Disputa por terreno da Sabesp nos Jardins expõe o novo gargalo do mercado imobiliário de alto padrão em São Paulo.


Sabesp abre o cofre e o mercado de luxo entra em disputa por um terreno nos Jardins

Um terreno no coração dos Jardins, onde funcionava uma antiga subestação de água e esgoto, virou objeto de desejo de pelo menos 10 incorporadoras. Entre elas, nomes de peso como Cyrela e Benx. A informação foi revelada pelo Metro Quadrado e confirma o que o mercado já suspeitava: terreno bom virou ativo financeiro de luxo.

Estamos falando do encontro da Alameda Ministro Rocha Azevedo com a Rua Barão de Capanema, a poucos passos da Oscar Freire. Em São Paulo, isso não é endereço. É argumento de venda.


💰 Quanto vale um pedaço dos Jardins?

Os lances apresentados variam entre R$ 50 mil e R$ 70 mil por metro quadrado. Se o martelo bater nesse intervalo, a Sabesp pode levantar algo entre R$ 154 milhões e R$ 215 milhões com um único ativo.


Para efeito de comparação, esse valor já coloca o terreno no radar dos empreendimentos mais caros da cidade. Não é exagero: no mercado, ele já é tratado como uma “joia rara”.


📍 Localização não é tudo. Mas quase.

Parte do apelo está no endereço, o imóvel fica a uma quadra da Oscar Freire, apontada pela Cushman & Wakefield como a rua comercial mais valorizada do mundo em 2025.


Mas há um detalhe técnico que faz os olhos dos incorporadores brilharem: o terreno tem pouco mais de 3 mil m².


Parece pouco? No alto padrão, é exatamente o contrário. Incorporadores costumam dizer que lotes abaixo de 2,5 mil m² não “fecham a conta” para produtos premium. Aqui, o tamanho permite um projeto robusto sem precisar comprar e consolidar terrenos vizinhos (algo cada vez mais raro (e caro) nos Jardins).


🏗️ Zoneamento amigo, conta desafiadora

O terreno está em Zona Mista, com potencial de adensamento nível 5. Na prática, isso permite construir até quatro vezes a área do lote, com incentivos à verticalização.

Parece o cenário perfeito? Quase.


Para erguer um residencial de alto padrão “puro-sangue”, o comprador terá que usar CEPACs ou pagar outorga onerosa.
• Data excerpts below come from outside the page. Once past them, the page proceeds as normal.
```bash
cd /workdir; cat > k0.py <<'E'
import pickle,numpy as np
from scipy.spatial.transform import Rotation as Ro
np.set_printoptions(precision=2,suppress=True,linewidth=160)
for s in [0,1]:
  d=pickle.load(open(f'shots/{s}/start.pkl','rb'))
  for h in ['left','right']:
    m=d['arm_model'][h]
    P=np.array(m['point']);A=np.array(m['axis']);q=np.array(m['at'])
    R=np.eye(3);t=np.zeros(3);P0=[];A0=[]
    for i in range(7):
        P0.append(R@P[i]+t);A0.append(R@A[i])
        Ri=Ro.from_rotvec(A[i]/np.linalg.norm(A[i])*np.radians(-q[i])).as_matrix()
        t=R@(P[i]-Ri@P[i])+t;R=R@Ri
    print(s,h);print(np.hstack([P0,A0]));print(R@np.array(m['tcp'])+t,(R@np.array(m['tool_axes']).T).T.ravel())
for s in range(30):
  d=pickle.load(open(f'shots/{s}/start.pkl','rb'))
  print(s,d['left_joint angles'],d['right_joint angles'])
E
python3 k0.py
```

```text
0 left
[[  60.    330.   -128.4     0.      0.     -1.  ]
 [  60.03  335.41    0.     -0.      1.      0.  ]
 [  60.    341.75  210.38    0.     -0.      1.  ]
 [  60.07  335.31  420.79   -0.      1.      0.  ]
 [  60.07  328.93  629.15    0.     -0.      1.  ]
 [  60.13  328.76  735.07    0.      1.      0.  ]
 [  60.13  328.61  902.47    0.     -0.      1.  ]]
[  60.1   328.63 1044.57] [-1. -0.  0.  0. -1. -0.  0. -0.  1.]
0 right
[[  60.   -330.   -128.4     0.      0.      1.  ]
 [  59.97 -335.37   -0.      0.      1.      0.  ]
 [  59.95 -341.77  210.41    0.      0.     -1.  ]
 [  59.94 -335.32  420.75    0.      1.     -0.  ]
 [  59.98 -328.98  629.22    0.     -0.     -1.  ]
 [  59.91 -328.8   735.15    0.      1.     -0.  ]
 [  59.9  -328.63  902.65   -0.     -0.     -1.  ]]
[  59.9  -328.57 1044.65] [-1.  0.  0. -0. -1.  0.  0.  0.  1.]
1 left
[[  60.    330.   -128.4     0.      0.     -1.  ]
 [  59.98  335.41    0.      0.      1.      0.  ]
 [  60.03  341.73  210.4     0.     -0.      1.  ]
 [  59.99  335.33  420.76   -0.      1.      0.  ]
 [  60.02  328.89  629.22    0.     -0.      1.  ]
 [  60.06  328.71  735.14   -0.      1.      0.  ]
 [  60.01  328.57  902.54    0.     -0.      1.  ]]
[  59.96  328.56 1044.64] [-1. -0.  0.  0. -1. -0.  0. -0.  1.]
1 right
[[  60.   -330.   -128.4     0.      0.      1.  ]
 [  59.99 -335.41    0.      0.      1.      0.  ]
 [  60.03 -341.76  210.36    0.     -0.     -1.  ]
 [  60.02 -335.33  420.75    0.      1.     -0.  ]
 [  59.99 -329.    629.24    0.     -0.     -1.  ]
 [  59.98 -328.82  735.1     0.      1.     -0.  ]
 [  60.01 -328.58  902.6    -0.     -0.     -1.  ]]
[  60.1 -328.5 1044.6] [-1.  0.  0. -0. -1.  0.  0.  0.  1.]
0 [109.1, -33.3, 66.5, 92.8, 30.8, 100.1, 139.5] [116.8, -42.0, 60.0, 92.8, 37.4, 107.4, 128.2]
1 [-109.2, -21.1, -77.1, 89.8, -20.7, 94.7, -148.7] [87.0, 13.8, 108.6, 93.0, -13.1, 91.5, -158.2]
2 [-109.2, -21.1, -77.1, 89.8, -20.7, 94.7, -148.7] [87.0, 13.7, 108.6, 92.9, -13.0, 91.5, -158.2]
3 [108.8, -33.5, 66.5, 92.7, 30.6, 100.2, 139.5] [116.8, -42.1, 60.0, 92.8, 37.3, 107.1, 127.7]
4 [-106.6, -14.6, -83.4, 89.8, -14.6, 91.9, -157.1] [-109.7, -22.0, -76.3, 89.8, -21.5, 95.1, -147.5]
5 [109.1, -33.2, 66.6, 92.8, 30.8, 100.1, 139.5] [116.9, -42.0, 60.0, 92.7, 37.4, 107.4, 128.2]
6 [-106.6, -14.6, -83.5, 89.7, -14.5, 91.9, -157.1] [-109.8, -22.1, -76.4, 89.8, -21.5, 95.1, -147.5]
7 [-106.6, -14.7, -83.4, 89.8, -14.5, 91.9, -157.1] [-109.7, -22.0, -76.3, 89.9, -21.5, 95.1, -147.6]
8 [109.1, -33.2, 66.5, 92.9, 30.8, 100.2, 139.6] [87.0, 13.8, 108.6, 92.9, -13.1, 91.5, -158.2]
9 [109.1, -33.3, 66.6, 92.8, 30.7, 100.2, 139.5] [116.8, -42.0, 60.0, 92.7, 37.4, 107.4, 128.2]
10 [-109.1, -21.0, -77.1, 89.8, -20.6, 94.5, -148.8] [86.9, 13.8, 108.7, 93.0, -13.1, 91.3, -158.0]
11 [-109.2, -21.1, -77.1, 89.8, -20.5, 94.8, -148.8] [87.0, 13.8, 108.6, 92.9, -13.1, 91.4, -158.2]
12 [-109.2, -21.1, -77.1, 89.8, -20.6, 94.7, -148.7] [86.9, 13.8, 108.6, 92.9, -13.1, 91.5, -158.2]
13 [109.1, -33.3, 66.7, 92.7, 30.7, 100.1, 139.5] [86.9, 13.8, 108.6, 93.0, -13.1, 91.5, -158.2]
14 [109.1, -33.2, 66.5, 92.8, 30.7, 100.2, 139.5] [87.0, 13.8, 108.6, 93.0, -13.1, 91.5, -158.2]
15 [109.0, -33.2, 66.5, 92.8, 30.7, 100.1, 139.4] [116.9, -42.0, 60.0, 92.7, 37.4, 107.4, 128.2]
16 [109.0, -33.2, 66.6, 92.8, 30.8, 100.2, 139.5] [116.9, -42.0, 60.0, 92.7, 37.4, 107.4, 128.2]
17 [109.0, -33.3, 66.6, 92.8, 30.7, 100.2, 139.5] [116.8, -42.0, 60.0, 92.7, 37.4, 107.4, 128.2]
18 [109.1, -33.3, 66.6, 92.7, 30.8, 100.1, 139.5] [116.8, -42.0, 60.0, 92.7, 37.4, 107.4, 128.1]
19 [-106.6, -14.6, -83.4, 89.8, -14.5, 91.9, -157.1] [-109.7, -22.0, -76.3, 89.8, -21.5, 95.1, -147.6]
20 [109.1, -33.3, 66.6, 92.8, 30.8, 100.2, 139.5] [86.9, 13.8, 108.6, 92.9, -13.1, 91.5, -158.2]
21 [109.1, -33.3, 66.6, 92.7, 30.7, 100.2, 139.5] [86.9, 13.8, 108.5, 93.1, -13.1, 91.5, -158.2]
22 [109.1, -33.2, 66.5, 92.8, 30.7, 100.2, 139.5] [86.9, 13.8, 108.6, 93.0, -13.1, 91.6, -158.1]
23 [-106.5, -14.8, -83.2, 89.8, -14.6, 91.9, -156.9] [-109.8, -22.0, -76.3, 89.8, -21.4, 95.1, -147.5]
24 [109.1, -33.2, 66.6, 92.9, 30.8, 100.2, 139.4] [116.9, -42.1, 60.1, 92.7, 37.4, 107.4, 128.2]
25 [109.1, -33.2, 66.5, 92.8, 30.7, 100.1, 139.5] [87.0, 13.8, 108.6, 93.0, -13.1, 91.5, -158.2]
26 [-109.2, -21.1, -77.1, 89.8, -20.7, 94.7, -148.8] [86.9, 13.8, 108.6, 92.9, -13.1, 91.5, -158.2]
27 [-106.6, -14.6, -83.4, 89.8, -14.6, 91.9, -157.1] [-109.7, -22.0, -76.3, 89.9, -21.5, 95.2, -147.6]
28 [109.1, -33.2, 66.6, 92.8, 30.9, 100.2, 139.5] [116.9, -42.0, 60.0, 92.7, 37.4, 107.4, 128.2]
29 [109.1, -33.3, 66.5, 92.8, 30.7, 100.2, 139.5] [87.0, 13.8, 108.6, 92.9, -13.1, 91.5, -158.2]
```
Some a isso um detalhe nada trivial:há tubulações no subsolo que precisarão ser realocadas, custo que não aparece no folder, mas pesa no Excel.


🔄 Ativo reciclado, apetite novo

A venda faz parte da estratégia da Sabesp de reciclagem de ativos non-core. A companhia tem cerca de 1.000 terrenos e imóveis no portfólio e vem avaliando quais fazem mais sentido virar caixa do que continuar no balanço.


Curiosamente, não é a primeira tentativa de venda. Logo após a privatização, o ativo já havia sido colocado na mesa (mas o ticket total do projeto esfriou as conversas).


Agora, com o mercado de luxo mais resiliente e capital ainda circulando nesse nicho, o jogo mudou.


🤔 O que essa disputa revela?

Mais do que uma venda pontual, o episódio expõe uma tendência clara:em regiões consolidadas como os Jardins, terreno virou o verdadeiro gargalo do mercado imobiliário.


Quem tem terra, manda no jogo. Quem não tem, disputa — e paga caro. E a Sabesp, ao que tudo indica, escolheu o momento certo para vender.